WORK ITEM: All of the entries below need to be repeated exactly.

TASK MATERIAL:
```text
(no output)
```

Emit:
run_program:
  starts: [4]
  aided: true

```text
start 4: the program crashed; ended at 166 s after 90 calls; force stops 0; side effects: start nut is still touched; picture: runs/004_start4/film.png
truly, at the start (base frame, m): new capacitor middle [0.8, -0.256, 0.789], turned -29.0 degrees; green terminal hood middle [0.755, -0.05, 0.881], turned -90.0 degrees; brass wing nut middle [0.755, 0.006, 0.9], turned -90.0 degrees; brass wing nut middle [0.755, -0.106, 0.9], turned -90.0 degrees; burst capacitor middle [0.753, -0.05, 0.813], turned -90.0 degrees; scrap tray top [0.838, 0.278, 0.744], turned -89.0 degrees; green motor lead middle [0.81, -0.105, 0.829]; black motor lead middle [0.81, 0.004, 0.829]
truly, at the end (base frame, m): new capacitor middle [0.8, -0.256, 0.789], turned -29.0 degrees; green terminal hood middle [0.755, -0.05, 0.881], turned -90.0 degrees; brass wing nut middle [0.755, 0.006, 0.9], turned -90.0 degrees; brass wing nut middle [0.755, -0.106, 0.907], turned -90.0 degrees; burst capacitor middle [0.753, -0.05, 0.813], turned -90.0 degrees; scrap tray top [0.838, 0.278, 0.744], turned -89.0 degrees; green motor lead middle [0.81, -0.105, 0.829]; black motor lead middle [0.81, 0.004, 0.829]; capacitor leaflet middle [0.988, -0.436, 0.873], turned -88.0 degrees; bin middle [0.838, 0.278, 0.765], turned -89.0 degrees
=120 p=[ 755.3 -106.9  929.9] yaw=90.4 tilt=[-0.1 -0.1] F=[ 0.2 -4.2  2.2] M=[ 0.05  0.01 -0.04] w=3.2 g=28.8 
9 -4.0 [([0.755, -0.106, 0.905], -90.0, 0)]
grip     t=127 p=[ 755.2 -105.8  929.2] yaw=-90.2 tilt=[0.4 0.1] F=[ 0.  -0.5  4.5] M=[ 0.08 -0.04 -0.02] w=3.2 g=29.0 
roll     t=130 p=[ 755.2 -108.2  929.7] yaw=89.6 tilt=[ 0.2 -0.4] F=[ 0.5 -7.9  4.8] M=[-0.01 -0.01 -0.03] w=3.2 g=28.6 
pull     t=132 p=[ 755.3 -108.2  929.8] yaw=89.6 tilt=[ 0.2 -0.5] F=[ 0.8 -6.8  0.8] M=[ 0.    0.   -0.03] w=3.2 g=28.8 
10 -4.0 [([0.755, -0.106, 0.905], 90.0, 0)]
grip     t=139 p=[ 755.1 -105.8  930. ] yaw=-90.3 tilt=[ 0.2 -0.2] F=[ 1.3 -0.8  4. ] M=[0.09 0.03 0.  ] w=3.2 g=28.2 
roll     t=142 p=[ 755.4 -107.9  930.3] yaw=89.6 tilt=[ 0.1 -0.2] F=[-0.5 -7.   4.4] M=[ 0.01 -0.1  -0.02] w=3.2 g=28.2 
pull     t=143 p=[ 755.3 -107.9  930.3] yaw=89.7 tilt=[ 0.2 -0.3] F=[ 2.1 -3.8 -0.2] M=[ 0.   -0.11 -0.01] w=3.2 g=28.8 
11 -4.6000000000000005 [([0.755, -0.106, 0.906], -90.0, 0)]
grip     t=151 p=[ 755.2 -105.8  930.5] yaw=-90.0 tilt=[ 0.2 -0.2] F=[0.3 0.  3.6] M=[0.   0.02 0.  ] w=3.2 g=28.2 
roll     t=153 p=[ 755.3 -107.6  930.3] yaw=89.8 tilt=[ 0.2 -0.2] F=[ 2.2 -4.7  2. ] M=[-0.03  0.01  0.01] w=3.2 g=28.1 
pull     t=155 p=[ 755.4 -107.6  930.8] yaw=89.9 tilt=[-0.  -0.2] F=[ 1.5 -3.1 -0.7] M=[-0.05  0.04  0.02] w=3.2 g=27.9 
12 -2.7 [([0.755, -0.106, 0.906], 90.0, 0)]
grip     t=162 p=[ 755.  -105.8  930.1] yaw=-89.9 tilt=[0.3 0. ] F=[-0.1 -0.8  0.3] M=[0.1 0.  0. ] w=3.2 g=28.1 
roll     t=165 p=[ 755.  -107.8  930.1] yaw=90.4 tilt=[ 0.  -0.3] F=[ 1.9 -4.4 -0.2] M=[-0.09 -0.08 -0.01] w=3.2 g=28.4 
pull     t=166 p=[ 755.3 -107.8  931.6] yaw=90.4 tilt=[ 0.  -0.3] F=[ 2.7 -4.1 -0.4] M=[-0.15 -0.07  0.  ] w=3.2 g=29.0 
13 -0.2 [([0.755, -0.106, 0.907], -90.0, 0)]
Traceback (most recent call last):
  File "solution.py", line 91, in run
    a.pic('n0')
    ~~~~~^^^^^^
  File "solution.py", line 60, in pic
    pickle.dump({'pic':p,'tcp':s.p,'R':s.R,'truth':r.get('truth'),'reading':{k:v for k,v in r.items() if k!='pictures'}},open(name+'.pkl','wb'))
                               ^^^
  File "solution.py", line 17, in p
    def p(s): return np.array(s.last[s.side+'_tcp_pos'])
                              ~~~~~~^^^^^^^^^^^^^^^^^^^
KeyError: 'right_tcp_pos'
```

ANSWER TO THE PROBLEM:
```text
(no output)
```

Emit:
run_program:
  starts: [4]
  aided: true

```text
start 4: the program crashed; ended at 166 s after 90 calls; force stops 0; side effects: start nut is still touched; picture: runs/004_start4/film.png
truly, at the start (base frame, m): new capacitor middle [0.8, -0.256, 0.789], turned -29.0 degrees; green terminal hood middle [0.755, -0.05, 0.881], turned -90.0 degrees; brass wing nut middle [0.755, 0.006, 0.9], turned -90.0 degrees; brass wing nut middle [0.755, -0.106, 0.9], turned -90.0 degrees; burst capacitor middle [0.753, -0.05, 0.813], turned -90.0 degrees; scrap tray top [0.838, 0.278, 0.744], turned -89.0 degrees; green motor lead middle [0.81, -0.105, 0.829]; black motor lead middle [0.81, 0.004, 0.829]
truly, at the end (base frame, m): new capacitor middle [0.8, -0.256, 0.789], turned -29.0 degrees; green terminal hood middle [0.755, -0.05, 0.881], turned -90.0 degrees; brass wing nut middle [0.755, 0.006, 0.9], turned -90.0 degrees; brass wing nut middle [0.755, -0.106, 0.907], turned -90.0 degrees; burst capacitor middle [0.753, -0.05, 0.813], turned -90.0 degrees; scrap tray top [0.838, 0.278, 0.744], turned -89.0 degrees; green motor lead middle [0.81, -0.105, 0.829]; black motor lead middle [0.81, 0.004, 0.829]; capacitor leaflet middle [0.988, -0.436, 0.873], turned -88.0 degrees; bin middle [0.838, 0.278, 0.765], turned -89.0 degrees
=120 p=[ 755.3 -106.9  929.9] yaw=90.4 tilt=[-0.1 -0.1] F=[ 0.2 -4.2  2.2] M=[ 0.05  0.01 -0.04] w=3.2 g=28.8 
9 -4.0 [([0.755, -0.106, 0.905], -90.0, 0)]
grip     t=127 p=[ 755.2 -105.8  929.2] yaw=-90.2 tilt=[0.4 0.1] F=[ 0.  -0.5  4.5] M=[ 0.08 -0.04 -0.02] w=3.2 g=29.0 
roll     t=130 p=[ 755.2 -108.2  929.7] yaw=89.6 tilt=[ 0.2 -0.4] F=[ 0.5 -7.9  4.8] M=[-0.01 -0.01 -0.03] w=3.2 g=28.6 
pull     t=132 p=[ 755.3 -108.2  929.8] yaw=89.6 tilt=[ 0.2 -0.5] F=[ 0.8 -6.8  0.8] M=[ 0.    0.   -0.03] w=3.2 g=28.8 
10 -4.0 [([0.755, -0.106, 0.905], 90.0, 0)]
grip     t=139 p=[ 755.1 -105.8  930. ] yaw=-90.3 tilt=[ 0.2 -0.2] F=[ 1.3 -0.8  4. ] M=[0.09 0.03 0.  ] w=3.2 g=28.2 
roll     t=142 p=[ 755.4 -107.9  930.3] yaw=89.6 tilt=[ 0.1 -0.2] F=[-0.5 -7.   4.4] M=[ 0.01 -0.1  -0.02] w=3.2 g=28.2 
pull     t=143 p=[ 755.3 -107.9  930.3] yaw=89.7 tilt=[ 0.2 -0.3] F=[ 2.1 -3.8 -0.2] M=[ 0.   -0.11 -0.01] w=3.2 g=28.8 
11 -4.6000000000000005 [([0.755, -0.106, 0.906], -90.0, 0)]
grip     t=151 p=[ 755.2 -105.8  930.5] yaw=-90.0 tilt=[ 0.2 -0.2] F=[0.3 0.  3.6] M=[0.   0.02 0.  ] w=3.2 g=28.2 
roll     t=153 p=[ 755.3 -107.6  930.3] yaw=89.8 tilt=[ 0.2 -0.2] F=[ 2.2 -4.7  2. ] M=[-0.03  0.01  0.01] w=3.2 g=28.1 
pull     t=155 p=[ 755.4 -107.6  930.8] yaw=89.9 tilt=[-0.  -0.2] F=[ 1.5 -3.1 -0.7] M=[-0.05  0.04  0.02] w=3.2 g=27.9 
12 -2.7 [([0.755, -0.106, 0.906], 90.0, 0)]
grip     t=162 p=[ 755.  -105.8  930.1] yaw=-89.9 tilt=[0.3 0. ] F=[-0.1 -0.8  0.3] M=[0.1 0.  0. ] w=3.2 g=28.1 
roll     t=165 p=[ 755.  -107.8  930.1] yaw=90.4 tilt=[ 0.  -0.3] F=[ 1.9 -4.4 -0.2] M=[-0.09 -0.08 -0.01] w=3.2 g=28.4 
pull     t=166 p=[ 755.3 -107.8  931.6] yaw=90.4 tilt=[ 0.  -0.3] F=[ 2.7 -4.1 -0.4] M=[-0.15 -0.07  0.  ] w=3.2 g=29.0 
13 -0.2 [([0.755, -0.106, 0.907], -90.0, 0)]
Traceback (most recent call last):
  File "solution.py", line 91, in run
    a.pic('n0')
    ~~~~~^^^^^^
  File "solution.py", line 60, in pic
    pickle.dump({'pic':p,'tcp':s.p,'R':s.R,'truth':r.get('truth'),'reading':{k:v for k,v in r.items() if k!='pictures'}},open(name+'.pkl','wb'))
                               ^^^
  File "solution.py", line 17, in p
    def p(s): return np.array(s.last[s.side+'_tcp_pos'])
                              ~~~~~~^^^^^^^^^^^^^^^^^^^
KeyError: 'right_tcp_pos'
```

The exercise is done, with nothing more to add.